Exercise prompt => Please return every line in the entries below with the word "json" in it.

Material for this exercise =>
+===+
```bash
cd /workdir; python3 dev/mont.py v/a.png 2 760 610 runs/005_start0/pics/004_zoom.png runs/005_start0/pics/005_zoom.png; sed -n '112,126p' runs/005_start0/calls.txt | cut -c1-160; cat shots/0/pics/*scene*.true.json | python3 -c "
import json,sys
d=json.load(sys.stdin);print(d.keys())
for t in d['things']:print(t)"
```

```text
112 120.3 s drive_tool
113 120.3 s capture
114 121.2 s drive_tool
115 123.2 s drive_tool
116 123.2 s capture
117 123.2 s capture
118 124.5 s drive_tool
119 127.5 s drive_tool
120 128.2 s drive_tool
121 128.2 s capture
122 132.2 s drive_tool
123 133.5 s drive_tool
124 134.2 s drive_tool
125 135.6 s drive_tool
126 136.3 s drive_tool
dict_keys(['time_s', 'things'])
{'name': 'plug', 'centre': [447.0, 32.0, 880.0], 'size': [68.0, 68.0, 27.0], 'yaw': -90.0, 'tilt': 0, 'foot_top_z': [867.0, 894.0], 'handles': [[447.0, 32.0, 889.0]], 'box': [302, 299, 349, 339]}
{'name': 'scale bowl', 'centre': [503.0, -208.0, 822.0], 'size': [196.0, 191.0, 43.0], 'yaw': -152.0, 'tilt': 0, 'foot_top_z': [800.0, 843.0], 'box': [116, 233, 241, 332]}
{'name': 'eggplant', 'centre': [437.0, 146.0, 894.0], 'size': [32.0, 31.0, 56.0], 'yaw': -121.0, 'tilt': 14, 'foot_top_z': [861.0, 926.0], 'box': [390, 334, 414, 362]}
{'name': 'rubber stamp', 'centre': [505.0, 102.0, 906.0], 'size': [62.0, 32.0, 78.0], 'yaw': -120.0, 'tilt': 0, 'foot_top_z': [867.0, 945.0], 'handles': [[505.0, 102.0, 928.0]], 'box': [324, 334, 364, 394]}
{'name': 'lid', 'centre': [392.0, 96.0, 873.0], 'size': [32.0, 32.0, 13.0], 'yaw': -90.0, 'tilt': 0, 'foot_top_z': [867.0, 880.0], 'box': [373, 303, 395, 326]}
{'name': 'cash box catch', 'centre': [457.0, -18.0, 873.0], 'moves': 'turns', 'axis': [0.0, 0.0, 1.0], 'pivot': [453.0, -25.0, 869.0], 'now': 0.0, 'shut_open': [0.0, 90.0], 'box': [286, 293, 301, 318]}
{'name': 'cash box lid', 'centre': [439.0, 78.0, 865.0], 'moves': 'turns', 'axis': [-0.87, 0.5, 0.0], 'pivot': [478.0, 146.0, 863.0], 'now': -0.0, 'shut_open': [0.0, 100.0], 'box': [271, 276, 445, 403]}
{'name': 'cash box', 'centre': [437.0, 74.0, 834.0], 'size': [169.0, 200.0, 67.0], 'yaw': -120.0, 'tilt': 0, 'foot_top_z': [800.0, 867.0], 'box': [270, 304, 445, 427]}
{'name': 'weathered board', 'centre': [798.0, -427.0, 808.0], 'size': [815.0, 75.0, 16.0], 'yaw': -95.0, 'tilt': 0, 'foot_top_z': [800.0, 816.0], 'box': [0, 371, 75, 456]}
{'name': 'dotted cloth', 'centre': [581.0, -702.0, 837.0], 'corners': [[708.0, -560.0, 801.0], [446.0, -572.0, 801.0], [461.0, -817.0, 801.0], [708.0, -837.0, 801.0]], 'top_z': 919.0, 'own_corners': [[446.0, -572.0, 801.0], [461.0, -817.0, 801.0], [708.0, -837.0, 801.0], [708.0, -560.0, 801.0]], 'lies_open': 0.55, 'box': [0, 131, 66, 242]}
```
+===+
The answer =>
cd /workdir; python3 dev/mont.py v/a.png 2 760 610 runs/005_start0/pics/004_zoom.png runs/005_start0/pics/005_zoom.png; sed -n '112,126p' runs/005_start0/calls.txt | cut -c1-160; cat shots/0/pics/*scene*.true.json | python3 -c "
import json,sys
d=json.load(sys.stdin);print(d.keys())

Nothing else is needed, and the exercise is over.